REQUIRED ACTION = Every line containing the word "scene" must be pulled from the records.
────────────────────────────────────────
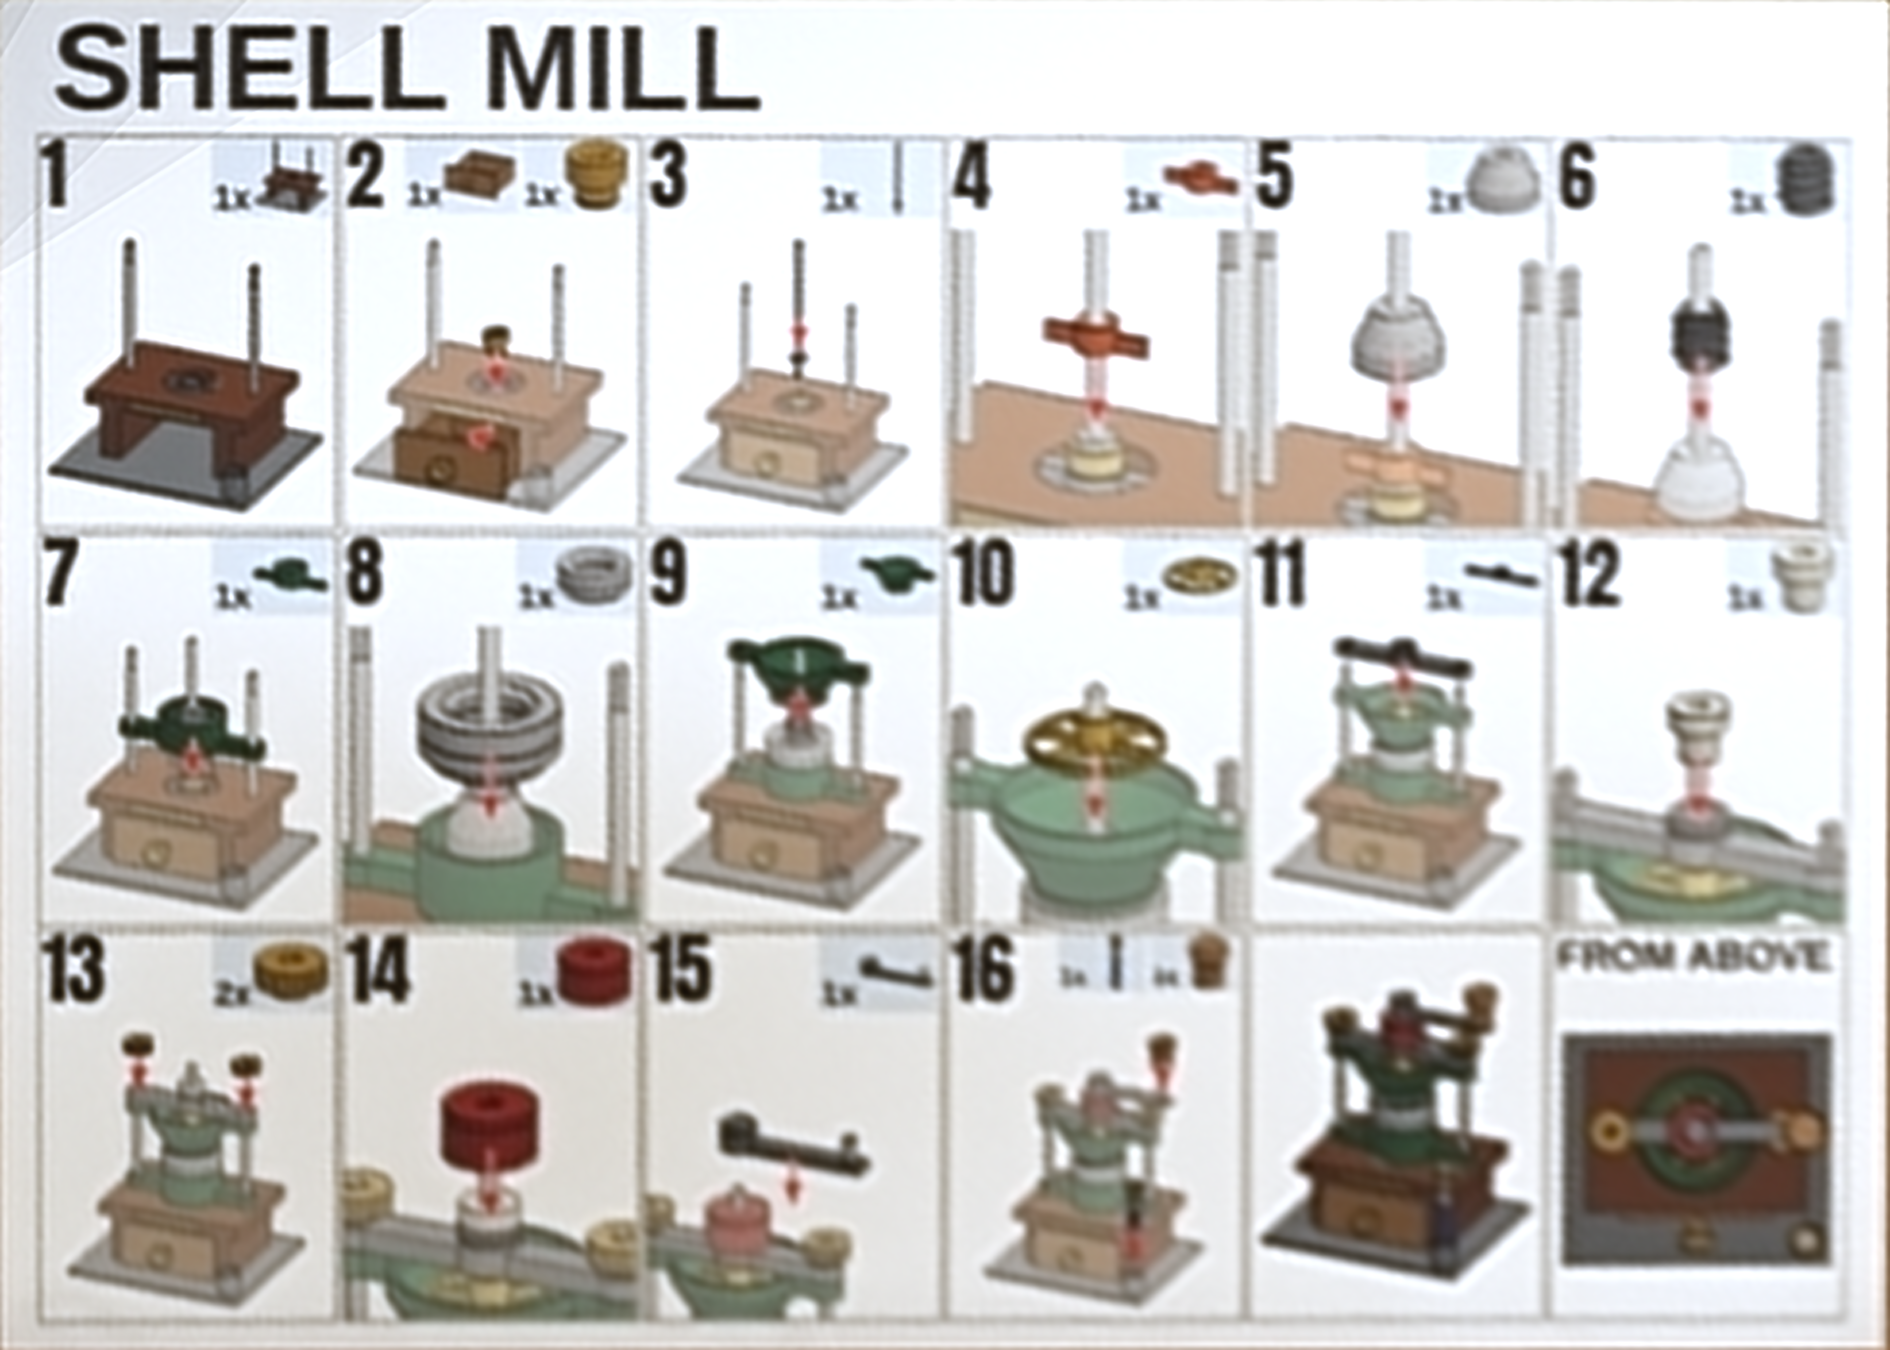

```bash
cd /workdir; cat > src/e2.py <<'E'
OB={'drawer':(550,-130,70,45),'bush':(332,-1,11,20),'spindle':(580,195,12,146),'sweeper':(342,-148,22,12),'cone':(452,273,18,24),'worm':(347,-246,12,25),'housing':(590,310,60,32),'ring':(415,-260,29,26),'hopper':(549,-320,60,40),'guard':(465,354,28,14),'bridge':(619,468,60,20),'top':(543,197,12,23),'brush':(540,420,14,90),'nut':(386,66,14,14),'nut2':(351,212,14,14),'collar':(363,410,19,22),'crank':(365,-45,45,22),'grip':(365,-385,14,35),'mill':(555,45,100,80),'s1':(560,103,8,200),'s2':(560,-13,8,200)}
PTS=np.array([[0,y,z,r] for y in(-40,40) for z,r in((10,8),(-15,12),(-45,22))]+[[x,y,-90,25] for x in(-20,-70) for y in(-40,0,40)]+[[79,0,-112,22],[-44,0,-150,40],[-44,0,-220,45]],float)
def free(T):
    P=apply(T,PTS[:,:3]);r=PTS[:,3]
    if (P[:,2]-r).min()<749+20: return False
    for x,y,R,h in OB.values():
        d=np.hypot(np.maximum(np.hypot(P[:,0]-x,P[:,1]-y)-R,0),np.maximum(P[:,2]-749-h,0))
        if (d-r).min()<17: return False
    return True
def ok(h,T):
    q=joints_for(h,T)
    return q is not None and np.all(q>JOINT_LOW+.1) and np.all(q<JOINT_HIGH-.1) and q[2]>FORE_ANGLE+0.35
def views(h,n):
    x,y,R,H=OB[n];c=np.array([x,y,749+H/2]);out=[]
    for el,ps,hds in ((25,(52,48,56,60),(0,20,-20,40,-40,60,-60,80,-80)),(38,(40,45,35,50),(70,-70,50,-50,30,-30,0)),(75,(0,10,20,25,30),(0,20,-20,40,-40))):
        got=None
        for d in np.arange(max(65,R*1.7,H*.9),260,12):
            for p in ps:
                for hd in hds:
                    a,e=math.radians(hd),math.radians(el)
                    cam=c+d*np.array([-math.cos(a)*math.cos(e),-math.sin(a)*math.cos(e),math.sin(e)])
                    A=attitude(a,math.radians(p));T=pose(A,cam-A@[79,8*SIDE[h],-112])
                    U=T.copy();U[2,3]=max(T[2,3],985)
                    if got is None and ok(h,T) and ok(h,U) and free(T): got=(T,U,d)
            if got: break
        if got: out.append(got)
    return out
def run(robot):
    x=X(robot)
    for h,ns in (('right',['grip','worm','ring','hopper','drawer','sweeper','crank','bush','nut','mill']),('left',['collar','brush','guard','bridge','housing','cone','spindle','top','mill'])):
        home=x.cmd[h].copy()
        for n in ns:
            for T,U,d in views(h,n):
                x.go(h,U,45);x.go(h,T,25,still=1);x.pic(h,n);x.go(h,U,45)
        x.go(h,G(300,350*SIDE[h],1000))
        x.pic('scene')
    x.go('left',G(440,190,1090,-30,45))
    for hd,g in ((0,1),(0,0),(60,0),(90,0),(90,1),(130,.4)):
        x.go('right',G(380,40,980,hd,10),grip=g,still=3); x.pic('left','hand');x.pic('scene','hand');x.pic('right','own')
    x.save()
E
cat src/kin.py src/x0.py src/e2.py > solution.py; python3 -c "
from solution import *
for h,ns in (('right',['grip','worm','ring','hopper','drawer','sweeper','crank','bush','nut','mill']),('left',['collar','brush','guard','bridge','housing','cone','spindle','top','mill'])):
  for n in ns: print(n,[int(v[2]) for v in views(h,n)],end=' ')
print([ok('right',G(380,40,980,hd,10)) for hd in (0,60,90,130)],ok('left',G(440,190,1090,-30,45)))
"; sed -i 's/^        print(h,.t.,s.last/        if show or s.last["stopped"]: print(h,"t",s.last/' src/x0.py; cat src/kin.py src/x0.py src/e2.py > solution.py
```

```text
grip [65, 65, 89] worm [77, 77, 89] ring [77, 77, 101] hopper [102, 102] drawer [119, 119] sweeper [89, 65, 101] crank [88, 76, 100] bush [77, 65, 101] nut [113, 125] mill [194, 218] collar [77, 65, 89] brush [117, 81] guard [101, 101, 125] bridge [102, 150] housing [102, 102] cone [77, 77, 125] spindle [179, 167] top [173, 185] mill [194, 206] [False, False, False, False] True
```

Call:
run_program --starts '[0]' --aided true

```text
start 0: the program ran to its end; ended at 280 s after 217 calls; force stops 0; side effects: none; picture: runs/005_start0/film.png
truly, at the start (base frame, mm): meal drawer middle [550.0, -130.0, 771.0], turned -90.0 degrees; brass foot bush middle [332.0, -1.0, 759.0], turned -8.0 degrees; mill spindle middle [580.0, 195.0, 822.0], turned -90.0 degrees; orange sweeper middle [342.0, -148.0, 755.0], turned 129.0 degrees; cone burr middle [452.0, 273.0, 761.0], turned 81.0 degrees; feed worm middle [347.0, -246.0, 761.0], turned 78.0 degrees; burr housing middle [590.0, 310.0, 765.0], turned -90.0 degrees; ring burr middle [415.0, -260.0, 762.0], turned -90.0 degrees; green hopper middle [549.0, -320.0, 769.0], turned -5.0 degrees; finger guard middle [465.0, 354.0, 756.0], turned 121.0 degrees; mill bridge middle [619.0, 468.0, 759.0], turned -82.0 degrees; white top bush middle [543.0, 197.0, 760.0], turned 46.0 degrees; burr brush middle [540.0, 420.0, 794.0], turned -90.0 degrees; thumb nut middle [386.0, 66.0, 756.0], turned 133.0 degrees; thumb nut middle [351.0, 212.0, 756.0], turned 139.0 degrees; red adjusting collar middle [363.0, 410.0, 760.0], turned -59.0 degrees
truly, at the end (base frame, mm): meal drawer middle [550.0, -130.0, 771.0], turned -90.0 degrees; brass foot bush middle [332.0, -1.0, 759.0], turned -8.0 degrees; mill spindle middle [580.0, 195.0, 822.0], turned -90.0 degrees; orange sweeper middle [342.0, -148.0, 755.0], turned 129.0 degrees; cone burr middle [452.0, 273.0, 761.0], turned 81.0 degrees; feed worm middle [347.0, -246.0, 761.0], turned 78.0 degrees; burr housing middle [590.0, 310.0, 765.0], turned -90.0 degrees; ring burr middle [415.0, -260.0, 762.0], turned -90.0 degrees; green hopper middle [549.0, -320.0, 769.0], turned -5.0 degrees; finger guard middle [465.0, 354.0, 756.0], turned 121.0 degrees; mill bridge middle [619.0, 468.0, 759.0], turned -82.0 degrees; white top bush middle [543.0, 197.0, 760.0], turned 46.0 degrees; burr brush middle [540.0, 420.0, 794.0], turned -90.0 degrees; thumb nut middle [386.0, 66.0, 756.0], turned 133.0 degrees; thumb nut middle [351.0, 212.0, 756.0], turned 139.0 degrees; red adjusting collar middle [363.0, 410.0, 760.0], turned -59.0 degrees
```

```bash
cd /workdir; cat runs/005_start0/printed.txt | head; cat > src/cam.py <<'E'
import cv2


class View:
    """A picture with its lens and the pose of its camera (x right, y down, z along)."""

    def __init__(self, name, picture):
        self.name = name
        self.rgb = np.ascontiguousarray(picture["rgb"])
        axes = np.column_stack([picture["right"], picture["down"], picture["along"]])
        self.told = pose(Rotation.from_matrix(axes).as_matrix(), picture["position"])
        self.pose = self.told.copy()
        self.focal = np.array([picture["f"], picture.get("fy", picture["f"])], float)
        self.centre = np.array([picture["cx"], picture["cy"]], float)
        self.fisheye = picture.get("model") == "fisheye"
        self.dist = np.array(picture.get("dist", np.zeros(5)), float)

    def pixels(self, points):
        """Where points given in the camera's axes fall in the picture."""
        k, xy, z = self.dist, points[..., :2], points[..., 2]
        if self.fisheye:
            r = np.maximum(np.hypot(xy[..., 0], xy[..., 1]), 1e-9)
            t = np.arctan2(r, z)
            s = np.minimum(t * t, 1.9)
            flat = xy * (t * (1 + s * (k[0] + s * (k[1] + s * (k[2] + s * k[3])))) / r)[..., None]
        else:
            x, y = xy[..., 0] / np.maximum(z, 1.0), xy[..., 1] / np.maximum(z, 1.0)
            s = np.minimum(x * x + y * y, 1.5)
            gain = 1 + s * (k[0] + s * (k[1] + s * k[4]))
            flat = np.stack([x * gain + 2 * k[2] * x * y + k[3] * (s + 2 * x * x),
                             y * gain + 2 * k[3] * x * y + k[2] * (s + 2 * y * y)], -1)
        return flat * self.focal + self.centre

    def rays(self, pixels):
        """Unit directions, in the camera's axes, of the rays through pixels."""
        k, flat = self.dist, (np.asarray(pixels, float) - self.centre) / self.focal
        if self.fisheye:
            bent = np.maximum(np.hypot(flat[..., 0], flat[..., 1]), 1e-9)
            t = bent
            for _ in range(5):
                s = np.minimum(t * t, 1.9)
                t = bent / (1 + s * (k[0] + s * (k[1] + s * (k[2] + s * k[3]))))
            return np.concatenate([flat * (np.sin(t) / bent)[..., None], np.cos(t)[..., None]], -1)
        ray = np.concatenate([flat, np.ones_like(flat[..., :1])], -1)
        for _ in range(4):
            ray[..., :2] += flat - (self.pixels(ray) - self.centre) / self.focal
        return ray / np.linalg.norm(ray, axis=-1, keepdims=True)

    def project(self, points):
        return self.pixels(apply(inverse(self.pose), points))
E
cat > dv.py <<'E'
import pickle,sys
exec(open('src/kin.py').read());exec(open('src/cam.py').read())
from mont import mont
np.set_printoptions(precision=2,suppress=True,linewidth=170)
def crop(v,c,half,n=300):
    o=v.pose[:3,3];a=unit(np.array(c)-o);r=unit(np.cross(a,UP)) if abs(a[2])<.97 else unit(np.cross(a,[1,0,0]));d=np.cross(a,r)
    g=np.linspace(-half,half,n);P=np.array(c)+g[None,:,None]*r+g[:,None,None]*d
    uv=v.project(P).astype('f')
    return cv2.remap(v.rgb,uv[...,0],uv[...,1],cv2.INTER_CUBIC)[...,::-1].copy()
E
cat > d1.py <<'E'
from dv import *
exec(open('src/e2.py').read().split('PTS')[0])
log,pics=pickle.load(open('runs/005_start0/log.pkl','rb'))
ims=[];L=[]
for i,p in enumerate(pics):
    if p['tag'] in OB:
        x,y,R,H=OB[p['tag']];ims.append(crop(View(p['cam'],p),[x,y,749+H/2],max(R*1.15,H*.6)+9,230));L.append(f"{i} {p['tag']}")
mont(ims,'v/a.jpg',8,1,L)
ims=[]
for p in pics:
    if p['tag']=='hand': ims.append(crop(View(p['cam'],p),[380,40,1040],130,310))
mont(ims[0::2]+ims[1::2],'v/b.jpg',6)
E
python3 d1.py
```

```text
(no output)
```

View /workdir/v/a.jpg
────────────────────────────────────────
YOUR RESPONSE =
        x.pic('scene')
        x.go('right',G(380,40,980,hd,10),grip=g,still=3); x.pic('left','hand');x.pic('scene','hand');x.pic('right','own')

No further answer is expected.